Шрифт:
— Керенса, порой ты меня пугаешь.
— Пугаю тебя? — Я посмотрела прямо ей в лицо. — За меня тебе не надо бояться. Я-то могу за себя постоять.
Она покраснела, потому что поняла мой намек на то, что она-то, пожалуй, не сможет.
Губы ее сжались, и она сказала:
— Похоже, что так. Ты больше не камеристка. Ах, Керенса, стоило ли оно того?
— Ну, будущее покажет, не так ли?
— Не понимаю.
— Да, ты не поймешь.
— Но я думала, ты его ненавидишь.
— Больше я его не ненавижу.
— Потому что он предложил тебе занять такое положение?
Оттенок сарказма в ее голосе возмутил меня.
— По крайней мере, — сказала я, — он был свободен, чтобы жениться на мне.
Я выскочила из комнаты, но через несколько минут вернулась. И застала Меллиору врасплох; она лежала на кровати, зарывшись лицом в подушки. Я бросилась к ней и легла рядом. Я не могла вынести мысли о том, что мы можем перестать быть подругами.
— Почти как раньше, — сказала я.
— Нет… совсем по-другому.
— Просто мы поменялись местами, вот и все. Когда я жила у вас в доме, ты обо мне заботилась. А теперь пришла моя очередь позаботиться о тебе.

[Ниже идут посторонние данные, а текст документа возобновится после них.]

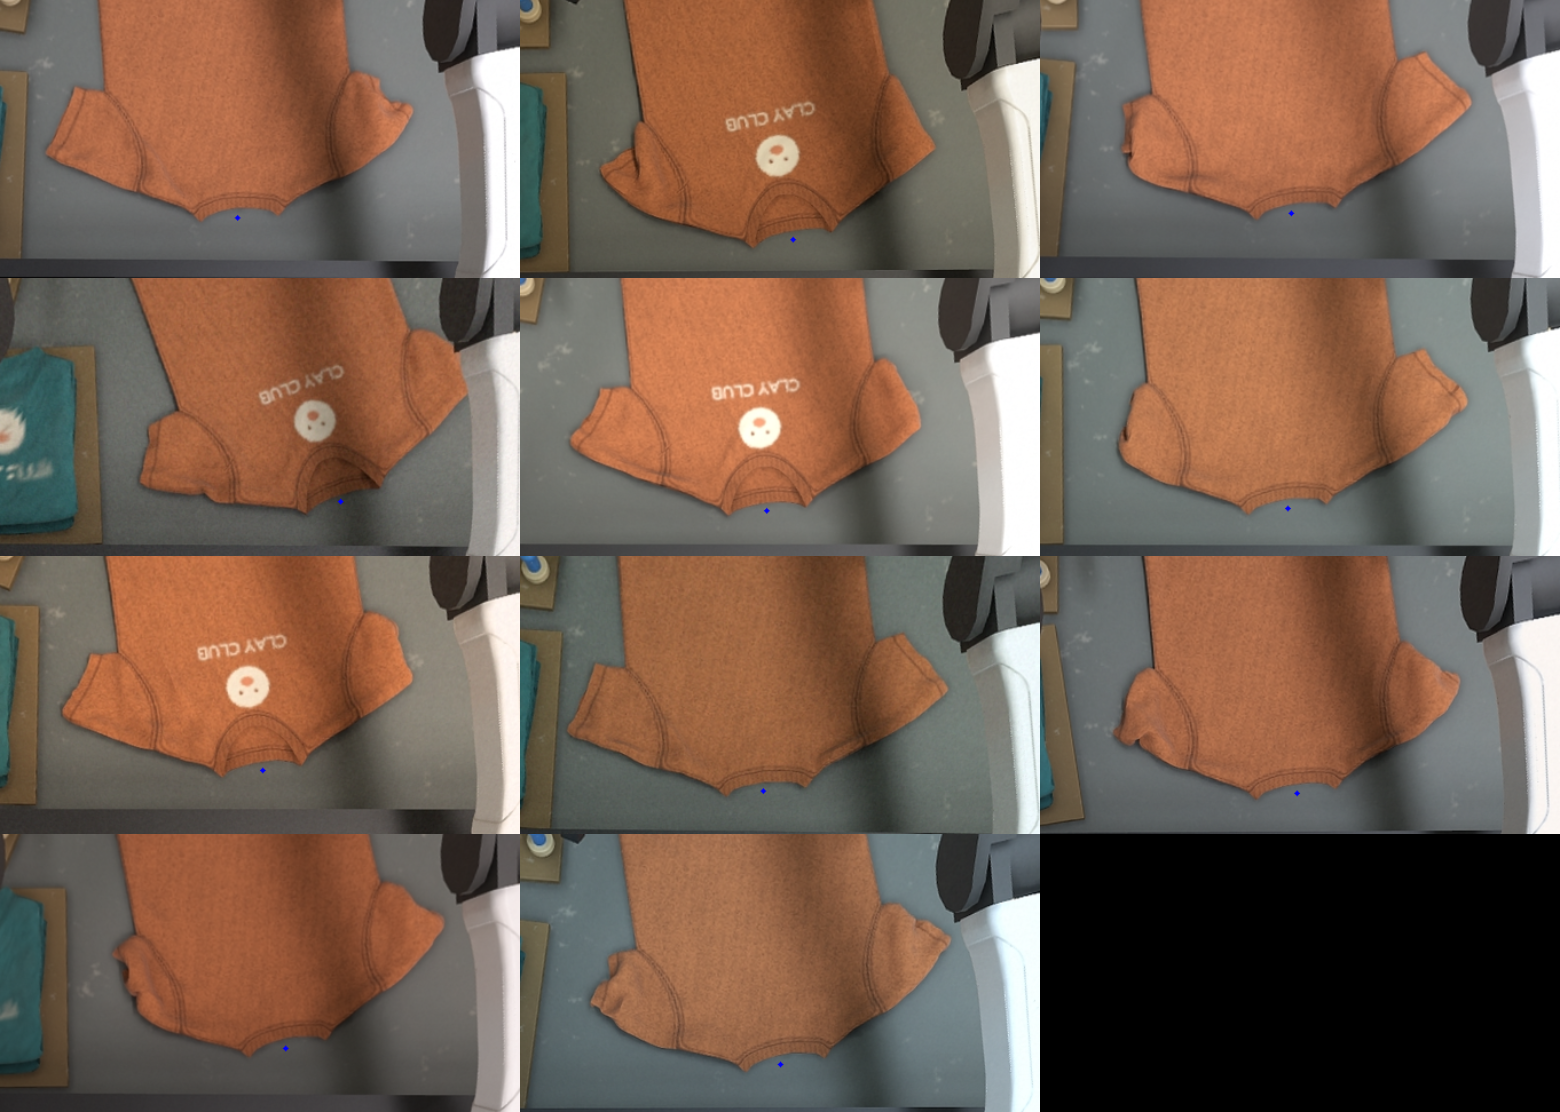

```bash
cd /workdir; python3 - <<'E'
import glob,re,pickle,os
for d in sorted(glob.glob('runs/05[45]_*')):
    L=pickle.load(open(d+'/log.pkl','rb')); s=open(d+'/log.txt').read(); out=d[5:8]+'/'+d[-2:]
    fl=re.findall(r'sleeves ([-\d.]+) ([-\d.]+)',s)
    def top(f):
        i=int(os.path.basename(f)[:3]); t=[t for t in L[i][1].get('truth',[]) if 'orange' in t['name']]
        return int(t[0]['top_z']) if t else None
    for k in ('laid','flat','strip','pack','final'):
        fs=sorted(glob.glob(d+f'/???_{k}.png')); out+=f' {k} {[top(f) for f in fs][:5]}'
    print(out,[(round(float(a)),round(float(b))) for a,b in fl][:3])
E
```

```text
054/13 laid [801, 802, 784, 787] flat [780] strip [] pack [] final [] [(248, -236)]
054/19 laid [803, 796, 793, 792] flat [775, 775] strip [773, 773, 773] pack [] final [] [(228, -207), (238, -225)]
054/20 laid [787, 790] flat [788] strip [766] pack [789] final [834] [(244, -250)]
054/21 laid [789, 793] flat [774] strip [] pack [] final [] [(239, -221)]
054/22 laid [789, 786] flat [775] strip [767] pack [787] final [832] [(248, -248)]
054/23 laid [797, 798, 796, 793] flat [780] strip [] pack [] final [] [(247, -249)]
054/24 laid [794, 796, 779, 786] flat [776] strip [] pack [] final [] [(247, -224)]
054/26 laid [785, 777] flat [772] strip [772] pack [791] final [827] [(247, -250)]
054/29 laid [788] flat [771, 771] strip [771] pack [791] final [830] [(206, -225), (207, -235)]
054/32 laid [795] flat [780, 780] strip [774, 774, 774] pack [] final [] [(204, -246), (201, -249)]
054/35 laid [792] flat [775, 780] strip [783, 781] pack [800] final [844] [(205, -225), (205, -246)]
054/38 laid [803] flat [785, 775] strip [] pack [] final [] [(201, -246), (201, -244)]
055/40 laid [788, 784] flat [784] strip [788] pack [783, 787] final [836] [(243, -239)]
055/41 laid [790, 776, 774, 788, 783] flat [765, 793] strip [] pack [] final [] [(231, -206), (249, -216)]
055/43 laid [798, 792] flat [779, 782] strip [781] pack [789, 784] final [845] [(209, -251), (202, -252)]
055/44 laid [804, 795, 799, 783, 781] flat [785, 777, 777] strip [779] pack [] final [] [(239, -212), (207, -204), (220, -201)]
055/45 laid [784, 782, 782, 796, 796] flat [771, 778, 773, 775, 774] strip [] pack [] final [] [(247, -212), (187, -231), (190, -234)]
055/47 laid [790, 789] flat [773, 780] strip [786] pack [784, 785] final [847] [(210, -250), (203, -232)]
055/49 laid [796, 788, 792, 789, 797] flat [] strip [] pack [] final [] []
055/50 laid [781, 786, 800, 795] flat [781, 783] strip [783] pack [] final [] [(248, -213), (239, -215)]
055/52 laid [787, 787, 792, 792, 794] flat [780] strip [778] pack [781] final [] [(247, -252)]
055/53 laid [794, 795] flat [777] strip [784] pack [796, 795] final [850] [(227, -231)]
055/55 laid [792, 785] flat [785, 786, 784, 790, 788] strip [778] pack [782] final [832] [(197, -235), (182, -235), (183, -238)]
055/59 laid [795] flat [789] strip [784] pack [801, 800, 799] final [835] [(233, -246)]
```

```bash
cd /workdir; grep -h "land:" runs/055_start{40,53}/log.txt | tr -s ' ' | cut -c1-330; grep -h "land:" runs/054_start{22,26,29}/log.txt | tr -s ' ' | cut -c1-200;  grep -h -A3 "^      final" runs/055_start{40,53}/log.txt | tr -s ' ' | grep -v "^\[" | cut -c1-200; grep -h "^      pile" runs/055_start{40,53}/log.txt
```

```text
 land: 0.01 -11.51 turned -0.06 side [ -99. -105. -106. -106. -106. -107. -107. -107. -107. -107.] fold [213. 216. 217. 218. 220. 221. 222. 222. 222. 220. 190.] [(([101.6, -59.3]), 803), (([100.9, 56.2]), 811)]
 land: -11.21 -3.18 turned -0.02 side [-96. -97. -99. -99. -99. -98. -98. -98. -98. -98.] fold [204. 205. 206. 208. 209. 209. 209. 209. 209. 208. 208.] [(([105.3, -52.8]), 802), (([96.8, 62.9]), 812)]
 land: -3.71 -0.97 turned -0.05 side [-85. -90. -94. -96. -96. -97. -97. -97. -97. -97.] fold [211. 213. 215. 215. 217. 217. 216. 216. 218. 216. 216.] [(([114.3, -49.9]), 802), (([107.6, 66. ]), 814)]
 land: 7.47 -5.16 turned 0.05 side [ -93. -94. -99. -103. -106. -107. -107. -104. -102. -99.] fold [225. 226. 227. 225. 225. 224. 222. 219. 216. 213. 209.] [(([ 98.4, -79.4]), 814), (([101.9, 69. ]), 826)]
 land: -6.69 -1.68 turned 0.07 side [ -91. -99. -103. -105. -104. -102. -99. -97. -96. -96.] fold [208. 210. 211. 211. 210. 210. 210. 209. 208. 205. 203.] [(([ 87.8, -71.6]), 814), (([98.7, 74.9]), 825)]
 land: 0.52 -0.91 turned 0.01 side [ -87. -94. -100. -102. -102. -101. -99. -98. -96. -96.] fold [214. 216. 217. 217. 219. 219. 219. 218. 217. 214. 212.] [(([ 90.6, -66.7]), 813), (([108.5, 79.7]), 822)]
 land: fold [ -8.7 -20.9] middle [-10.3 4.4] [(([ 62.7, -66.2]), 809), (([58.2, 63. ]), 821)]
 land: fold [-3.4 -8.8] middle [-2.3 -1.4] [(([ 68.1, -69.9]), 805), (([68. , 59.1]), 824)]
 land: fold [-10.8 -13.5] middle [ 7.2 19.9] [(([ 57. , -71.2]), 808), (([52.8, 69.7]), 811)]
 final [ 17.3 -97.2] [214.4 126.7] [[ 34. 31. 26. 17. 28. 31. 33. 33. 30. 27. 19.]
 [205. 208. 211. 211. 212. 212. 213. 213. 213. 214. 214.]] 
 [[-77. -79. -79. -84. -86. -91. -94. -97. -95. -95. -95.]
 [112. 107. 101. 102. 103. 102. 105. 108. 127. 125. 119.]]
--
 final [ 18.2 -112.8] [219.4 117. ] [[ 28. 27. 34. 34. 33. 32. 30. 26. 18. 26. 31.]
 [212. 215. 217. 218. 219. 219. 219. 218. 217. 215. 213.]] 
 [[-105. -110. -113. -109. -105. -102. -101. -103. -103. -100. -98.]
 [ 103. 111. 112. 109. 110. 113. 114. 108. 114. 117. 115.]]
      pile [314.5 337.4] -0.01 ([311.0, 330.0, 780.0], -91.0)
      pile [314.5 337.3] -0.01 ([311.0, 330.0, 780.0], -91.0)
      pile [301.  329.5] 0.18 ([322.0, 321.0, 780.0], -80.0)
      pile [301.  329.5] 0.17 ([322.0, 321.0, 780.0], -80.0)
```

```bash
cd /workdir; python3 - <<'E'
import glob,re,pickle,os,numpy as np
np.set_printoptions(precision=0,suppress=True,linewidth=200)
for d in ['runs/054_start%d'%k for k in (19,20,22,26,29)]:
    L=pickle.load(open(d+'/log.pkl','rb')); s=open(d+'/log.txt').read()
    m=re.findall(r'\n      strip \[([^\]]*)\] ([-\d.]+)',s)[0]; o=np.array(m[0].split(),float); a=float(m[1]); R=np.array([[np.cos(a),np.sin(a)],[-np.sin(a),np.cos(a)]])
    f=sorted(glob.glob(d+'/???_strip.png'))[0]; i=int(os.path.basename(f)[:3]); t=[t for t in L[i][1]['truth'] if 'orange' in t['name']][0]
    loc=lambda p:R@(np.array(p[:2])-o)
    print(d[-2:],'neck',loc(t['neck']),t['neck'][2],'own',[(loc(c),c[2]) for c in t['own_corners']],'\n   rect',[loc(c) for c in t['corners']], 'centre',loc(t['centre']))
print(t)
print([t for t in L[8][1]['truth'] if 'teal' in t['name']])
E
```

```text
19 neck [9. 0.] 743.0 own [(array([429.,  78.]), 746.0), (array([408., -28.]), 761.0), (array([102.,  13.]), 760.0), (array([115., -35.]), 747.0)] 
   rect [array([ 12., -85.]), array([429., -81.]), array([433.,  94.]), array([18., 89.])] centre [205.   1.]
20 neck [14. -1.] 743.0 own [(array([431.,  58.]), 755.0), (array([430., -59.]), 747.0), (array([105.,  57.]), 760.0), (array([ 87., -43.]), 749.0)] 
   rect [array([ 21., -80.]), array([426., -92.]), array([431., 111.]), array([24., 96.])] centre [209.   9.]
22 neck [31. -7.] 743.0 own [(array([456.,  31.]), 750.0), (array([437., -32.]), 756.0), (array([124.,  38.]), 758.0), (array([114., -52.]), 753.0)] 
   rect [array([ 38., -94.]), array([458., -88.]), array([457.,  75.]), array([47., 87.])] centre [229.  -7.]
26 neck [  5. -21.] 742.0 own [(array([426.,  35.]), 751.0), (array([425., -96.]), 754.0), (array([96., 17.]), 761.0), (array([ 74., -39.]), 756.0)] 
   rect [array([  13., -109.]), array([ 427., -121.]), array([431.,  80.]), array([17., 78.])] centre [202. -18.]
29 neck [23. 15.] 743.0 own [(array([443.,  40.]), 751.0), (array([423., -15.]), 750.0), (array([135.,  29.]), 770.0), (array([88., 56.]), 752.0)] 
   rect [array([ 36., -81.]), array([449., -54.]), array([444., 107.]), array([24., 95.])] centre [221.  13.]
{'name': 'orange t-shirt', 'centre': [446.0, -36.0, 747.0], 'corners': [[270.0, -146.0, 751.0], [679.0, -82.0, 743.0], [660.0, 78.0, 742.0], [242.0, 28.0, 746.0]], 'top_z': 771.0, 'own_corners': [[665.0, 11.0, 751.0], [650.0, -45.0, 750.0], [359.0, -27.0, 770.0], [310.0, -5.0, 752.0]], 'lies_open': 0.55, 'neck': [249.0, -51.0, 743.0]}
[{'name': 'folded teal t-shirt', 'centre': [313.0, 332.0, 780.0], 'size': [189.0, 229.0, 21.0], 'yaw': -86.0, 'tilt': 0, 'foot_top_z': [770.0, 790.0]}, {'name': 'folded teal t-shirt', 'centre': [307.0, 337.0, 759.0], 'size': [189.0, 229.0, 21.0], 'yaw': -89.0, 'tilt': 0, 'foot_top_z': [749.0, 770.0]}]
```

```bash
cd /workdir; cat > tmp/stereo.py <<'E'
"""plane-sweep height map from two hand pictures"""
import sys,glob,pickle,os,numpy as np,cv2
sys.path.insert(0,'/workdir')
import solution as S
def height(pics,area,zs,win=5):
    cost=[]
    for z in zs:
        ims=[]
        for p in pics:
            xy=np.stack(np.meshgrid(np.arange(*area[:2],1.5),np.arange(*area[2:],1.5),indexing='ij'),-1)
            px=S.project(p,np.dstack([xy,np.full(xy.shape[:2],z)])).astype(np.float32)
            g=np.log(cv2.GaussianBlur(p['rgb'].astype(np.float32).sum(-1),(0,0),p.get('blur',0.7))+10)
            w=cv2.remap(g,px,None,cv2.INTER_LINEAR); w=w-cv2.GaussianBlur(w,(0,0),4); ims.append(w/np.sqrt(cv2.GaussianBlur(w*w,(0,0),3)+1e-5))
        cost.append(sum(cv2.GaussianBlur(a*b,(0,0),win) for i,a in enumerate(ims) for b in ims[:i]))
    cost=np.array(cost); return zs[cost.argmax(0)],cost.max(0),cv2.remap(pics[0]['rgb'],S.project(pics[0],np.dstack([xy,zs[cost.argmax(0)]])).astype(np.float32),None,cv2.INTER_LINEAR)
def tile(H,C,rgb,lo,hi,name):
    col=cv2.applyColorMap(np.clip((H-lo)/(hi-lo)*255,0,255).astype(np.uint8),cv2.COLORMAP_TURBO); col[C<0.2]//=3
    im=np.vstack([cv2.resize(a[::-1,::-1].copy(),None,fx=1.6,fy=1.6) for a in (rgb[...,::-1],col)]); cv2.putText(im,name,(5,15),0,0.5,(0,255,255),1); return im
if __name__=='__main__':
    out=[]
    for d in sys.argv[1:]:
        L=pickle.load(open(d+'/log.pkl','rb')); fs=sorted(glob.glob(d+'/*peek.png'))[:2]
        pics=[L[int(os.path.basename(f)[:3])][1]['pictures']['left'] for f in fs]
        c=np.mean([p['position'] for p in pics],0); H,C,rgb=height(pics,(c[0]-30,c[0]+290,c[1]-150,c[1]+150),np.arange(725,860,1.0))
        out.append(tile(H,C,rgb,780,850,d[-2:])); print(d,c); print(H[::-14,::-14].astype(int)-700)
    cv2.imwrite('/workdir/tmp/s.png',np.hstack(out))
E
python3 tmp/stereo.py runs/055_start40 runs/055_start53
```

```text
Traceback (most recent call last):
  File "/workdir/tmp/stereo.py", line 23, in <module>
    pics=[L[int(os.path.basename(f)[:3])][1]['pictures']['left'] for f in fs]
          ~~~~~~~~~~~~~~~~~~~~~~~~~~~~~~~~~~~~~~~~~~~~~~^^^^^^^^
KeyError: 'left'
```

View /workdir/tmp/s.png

— Ничего хорошего из этого не выйдет.
— Поживем — увидим.
— Если бы ты хоть любила Джонни…
— Любовь бывает разная, Меллиора. Есть любовь… святая, а есть мирская.
— Керенса, ты говоришь так… фривольно.
— Ну, это не всегда так уж и плохо.
— Я тебе не верю. Что с тобой случилось, Керенса?
— Что с нами обеими случилось? — спросила я.
Потом мы молча лежали на кровати и обе думали, что же выйдет из ее любви к Джастину.
Я не могла дождаться, когда же увижу бабушку, и на следующий день приказала Полору отвезти меня к ее домику. Какое это было наслаждение — выйти из экипажа в моем зеленом с черным наряде. И велела Полору вернуться за мной через час.
Бабушка с беспокойством вглядывалась в мое лицо.
— Ну что, голубка? — только и спросила она.
— Я теперь миссис Сент-Ларнстон, бабушка.
— Что ж, значит, заполучила, чего хотела, а?
— Это только начало.
— Да? — сказала она, широко раскрыв глаза, но объяснить мои слова не попросила. Вместо этого она взяла меня за плечи и вгляделась в лицо.
— У тебя счастливый вид, — сказала она немного погодя.
Я бросилась к ней в объятия и крепко прижала к себе. Когда я отпустила ее, она отвернулась, и я поняла, что она не хочет, чтобы я увидела слезы на ее глазах. Я сняла накидку и шляпу и забралась «наверх», и лежала там, и разговаривала с ней, а она курила свою трубку.
Она была какой-то другой, часто погружалась в свои мысли, и мне казалось, что она не слышит всего, что я говорю. Я не возражала. Мне просто хотелось излить душу и выговориться, так как ни с кем другим я этого сделать не могла.
Скоро у меня будет ребенок. Я была уверена. Я хотела мальчика — он будет носить имя Сент-Ларнстон.
— Бабушка, если у Джастина не будет детей, мой сын унаследует аббатство. Он будет сэром, бабушка. Как тебе это нравится? Сэр Джастин Сент-Ларнстон — твой правнук.
Бабушка пристально смотрела в одну точку, куря трубку.
— У тебя всегда будет новая цель впереди, любушка, — сказала она наконец. — Может, так и надо жить. Может, то, как все поворотилось, и к лучшему. А ты любишь муженька-то своего?
— Люблю ли, бабушка? Он дал мне то, что я хотела. От него я получу то, чего хочу теперь. Я не забываю, что этого не могло произойти… без Джонни.
— И ты думаешь, этим можно заменить любовь, Керенса?
— Я люблю, бабушка.
— Любишь своего мужа, девочка?
— Люблю то, что есть сейчас, бабушка. Чего еще можно желать?
— Да уж большего нам требовать нельзя, иль не так? И кто мы такие есть, чтоб волноваться о средствах, когда в конце получаем все, что только пожелаем? Я бы умерла счастливой, Керенса, если б ты смогла и дальше держаться, как сейчас.
— Не говори о смерти, — потребовала я, и она рассмеялась.
— Не буду, не буду, красавица моя. Раз уж велит госпожа, которая теперь всем распоряжается.